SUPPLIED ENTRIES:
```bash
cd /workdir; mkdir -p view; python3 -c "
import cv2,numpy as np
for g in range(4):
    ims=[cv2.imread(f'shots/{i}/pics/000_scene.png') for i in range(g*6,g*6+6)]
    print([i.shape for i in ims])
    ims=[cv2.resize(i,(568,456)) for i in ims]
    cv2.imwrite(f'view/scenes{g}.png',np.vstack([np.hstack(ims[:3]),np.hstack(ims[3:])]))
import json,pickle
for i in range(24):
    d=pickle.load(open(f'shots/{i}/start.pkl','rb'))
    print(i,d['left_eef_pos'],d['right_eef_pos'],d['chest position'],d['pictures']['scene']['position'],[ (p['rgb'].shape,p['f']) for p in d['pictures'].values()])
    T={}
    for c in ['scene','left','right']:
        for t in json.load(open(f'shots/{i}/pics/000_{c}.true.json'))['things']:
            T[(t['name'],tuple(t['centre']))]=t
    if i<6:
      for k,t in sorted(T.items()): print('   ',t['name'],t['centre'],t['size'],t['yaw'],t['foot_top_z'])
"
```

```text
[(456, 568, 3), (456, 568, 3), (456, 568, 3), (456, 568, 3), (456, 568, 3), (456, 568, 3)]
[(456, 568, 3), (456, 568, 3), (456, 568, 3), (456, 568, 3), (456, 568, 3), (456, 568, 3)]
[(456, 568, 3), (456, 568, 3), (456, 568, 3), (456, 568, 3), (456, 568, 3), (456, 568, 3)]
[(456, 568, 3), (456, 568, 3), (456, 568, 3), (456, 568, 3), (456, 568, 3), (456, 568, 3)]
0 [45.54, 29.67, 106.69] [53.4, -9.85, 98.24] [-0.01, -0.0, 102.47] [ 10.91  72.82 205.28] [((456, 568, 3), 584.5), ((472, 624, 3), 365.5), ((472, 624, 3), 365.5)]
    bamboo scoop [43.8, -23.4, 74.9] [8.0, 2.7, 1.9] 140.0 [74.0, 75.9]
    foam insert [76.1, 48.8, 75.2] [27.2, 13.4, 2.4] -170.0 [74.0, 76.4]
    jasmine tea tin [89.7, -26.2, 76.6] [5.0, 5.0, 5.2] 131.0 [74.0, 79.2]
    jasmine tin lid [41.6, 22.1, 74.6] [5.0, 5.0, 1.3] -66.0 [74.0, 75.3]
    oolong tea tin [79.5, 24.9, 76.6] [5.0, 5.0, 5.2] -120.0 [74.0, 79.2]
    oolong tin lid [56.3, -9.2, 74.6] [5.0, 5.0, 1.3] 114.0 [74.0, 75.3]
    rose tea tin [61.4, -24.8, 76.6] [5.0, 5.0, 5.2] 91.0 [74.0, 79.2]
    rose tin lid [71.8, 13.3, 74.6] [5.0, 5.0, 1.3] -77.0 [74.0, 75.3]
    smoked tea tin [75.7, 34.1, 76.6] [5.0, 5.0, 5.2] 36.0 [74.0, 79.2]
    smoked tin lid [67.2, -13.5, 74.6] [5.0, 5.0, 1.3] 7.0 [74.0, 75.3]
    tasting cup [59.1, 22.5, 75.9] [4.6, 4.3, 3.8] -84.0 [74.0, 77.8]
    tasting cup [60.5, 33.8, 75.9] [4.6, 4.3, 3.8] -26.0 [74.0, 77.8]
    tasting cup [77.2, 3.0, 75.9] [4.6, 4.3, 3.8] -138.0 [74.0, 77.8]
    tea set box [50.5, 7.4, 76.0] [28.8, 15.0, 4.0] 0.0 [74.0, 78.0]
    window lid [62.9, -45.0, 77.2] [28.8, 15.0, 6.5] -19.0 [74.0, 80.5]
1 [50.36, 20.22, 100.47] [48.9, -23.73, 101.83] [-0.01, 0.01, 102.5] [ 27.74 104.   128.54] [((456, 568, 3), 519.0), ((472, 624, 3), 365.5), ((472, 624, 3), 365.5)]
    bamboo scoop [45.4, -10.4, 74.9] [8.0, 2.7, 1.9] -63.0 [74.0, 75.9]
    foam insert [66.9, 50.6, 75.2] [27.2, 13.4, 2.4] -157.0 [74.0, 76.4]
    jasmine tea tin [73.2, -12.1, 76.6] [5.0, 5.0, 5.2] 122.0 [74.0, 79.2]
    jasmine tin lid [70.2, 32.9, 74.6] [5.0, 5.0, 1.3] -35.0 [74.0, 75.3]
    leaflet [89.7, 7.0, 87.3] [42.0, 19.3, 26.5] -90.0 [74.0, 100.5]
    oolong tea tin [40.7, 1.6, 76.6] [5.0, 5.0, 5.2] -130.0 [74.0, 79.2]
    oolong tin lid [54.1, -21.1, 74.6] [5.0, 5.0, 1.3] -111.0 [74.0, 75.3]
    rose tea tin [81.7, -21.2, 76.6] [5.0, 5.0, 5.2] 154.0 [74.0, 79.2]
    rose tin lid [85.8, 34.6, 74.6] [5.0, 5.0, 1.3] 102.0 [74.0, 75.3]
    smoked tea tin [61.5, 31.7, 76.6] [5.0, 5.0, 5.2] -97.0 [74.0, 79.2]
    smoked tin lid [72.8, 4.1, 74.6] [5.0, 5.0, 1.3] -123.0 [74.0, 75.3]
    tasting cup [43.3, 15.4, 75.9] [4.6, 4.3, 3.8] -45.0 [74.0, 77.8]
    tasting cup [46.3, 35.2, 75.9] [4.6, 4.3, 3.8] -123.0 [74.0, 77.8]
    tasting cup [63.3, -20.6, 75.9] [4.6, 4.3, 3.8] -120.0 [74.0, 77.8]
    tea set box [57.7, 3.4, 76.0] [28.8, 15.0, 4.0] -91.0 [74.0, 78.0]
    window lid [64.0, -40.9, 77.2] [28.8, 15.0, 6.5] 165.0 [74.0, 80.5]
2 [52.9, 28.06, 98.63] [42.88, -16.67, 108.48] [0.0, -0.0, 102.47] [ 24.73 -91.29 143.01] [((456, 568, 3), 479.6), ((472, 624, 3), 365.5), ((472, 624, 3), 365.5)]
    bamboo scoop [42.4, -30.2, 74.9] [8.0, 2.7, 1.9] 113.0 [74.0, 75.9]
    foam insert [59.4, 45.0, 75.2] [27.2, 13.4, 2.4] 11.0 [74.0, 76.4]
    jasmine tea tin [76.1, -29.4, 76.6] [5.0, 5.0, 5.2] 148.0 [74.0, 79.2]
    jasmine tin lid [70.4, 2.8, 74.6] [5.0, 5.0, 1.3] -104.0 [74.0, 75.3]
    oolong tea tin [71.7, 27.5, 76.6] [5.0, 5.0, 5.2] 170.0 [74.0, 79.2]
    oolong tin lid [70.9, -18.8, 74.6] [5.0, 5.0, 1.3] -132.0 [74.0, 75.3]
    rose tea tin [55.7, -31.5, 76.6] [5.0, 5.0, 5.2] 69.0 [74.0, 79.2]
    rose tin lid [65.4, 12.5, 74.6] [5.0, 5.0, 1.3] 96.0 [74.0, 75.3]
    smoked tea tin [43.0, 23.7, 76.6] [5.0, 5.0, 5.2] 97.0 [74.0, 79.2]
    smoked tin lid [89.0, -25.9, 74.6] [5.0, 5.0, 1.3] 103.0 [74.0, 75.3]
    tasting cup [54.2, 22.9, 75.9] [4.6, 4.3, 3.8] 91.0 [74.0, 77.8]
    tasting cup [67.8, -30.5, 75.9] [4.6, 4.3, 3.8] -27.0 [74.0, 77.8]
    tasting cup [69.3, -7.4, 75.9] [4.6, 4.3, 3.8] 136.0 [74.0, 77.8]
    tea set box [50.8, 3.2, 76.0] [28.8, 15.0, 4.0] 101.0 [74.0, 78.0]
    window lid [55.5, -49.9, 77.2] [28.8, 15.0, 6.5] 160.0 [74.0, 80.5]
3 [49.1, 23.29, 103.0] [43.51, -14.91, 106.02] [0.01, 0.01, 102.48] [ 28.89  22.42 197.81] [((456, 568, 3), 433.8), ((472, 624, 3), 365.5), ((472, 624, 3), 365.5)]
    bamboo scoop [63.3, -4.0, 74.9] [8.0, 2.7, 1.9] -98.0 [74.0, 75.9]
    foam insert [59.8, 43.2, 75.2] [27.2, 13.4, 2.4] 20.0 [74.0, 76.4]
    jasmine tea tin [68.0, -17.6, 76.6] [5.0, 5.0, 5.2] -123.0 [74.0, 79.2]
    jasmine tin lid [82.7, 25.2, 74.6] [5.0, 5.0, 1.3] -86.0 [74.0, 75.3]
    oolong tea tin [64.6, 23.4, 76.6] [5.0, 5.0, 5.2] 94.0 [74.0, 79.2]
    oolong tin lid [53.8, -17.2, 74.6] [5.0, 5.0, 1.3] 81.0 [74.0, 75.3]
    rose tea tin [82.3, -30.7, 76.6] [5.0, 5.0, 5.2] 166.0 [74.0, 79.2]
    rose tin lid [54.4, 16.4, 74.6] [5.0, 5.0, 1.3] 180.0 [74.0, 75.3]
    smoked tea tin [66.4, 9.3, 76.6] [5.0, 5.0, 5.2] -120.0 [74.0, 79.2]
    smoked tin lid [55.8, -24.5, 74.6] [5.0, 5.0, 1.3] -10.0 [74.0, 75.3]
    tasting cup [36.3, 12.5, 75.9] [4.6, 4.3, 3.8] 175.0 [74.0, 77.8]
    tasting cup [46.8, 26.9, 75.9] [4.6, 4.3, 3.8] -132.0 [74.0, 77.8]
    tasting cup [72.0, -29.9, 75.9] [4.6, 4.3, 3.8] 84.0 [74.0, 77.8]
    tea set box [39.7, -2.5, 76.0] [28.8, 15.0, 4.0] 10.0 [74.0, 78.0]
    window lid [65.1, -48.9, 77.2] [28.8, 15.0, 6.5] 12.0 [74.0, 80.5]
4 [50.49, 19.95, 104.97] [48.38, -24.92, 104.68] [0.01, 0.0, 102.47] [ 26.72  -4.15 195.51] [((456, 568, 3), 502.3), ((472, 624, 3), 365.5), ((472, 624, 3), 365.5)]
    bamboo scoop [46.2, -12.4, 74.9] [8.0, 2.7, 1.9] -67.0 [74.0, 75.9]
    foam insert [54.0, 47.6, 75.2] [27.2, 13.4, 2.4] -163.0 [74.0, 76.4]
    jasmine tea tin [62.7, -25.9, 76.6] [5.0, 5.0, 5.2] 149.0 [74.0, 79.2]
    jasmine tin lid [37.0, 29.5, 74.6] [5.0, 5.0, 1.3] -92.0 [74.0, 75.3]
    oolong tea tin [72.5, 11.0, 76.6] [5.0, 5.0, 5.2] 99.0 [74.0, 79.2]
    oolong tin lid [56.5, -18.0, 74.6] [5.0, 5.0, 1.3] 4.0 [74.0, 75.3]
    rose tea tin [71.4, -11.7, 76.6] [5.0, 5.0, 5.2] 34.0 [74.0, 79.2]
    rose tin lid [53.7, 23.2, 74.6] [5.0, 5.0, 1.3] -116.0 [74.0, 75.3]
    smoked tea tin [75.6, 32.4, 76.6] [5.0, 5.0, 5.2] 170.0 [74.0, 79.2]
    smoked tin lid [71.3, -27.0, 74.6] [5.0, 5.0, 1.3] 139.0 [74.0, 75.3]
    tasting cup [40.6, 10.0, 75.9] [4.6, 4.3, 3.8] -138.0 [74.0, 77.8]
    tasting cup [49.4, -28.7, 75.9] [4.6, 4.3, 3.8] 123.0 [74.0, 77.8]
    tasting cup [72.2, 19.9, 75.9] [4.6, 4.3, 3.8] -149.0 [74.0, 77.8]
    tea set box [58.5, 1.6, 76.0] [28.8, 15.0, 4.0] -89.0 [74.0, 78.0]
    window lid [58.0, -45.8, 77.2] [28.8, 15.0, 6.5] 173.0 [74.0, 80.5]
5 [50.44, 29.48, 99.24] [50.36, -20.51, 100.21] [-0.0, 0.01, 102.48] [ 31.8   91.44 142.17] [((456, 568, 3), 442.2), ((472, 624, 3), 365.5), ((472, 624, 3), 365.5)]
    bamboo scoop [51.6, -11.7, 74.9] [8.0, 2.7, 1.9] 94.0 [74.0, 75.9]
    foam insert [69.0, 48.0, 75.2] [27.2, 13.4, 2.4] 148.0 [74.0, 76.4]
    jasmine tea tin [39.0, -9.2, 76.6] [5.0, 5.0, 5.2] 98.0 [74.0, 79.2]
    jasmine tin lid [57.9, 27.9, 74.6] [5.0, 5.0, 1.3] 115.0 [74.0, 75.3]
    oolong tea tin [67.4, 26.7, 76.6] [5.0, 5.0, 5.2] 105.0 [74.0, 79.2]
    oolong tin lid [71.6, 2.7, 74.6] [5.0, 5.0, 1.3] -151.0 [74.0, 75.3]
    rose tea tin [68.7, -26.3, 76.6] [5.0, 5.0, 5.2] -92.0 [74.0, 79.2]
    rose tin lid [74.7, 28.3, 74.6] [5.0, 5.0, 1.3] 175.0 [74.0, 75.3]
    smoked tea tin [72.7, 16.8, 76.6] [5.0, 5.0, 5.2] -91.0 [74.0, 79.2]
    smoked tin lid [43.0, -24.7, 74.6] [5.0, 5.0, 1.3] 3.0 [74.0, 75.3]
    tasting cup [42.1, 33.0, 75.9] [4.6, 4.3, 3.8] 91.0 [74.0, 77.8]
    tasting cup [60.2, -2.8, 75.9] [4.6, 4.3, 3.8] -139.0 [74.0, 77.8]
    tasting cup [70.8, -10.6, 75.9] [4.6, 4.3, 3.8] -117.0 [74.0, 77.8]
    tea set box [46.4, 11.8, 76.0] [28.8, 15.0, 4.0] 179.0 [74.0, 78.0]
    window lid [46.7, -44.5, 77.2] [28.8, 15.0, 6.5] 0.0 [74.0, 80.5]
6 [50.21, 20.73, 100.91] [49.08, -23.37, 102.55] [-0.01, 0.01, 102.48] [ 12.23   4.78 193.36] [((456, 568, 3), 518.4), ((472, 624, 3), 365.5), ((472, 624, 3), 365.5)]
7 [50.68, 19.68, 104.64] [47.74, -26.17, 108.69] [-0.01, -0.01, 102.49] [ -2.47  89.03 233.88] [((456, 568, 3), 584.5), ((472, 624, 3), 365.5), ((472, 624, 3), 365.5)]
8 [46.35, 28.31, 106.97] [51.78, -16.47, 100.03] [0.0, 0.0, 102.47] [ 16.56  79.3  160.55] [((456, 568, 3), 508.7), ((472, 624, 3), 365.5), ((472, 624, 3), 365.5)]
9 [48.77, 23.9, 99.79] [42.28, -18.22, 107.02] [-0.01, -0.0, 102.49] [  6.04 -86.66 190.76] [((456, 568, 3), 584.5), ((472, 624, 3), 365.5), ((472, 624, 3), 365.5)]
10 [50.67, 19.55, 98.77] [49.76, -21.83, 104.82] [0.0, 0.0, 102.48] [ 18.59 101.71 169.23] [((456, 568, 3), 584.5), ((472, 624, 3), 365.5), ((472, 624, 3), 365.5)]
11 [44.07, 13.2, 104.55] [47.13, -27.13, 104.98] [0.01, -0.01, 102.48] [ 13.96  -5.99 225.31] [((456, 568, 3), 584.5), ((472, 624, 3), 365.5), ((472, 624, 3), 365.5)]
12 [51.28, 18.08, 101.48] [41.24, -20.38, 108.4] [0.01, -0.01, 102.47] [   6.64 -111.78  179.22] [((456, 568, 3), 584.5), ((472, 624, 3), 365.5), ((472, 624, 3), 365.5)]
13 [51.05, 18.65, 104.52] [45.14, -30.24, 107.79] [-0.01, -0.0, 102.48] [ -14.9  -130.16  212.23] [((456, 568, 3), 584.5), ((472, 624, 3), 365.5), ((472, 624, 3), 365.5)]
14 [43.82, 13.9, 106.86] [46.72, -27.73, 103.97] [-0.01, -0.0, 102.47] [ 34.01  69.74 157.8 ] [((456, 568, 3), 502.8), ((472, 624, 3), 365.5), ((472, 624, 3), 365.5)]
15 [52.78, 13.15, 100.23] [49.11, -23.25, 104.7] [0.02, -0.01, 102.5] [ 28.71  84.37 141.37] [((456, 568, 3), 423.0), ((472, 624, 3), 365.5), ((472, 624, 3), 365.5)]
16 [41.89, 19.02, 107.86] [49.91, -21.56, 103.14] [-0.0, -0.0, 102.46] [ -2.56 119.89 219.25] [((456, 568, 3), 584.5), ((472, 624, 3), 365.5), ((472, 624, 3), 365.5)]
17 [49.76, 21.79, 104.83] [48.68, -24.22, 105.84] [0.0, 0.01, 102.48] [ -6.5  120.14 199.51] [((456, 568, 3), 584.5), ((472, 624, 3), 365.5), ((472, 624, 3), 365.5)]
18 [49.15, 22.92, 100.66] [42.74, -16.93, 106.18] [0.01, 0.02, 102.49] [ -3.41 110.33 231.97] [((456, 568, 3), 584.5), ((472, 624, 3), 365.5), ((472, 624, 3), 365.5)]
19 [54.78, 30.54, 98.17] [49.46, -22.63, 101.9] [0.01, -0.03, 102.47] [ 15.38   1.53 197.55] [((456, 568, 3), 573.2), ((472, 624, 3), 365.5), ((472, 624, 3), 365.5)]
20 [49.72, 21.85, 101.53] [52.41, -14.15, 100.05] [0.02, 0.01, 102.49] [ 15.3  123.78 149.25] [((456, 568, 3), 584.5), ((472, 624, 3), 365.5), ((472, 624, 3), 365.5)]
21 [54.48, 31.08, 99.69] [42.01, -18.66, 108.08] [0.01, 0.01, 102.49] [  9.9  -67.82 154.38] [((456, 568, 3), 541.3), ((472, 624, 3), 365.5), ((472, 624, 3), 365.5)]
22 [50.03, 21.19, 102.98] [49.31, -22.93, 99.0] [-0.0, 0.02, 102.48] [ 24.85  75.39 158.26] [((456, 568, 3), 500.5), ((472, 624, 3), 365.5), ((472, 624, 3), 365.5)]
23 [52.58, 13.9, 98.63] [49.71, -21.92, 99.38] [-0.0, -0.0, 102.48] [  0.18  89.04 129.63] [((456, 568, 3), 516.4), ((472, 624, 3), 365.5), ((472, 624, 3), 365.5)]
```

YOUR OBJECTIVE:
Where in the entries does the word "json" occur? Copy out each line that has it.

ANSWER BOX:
import json,pickle
        for t in json.load(open(f'shots/{i}/pics/000_{c}.true.json'))['things']:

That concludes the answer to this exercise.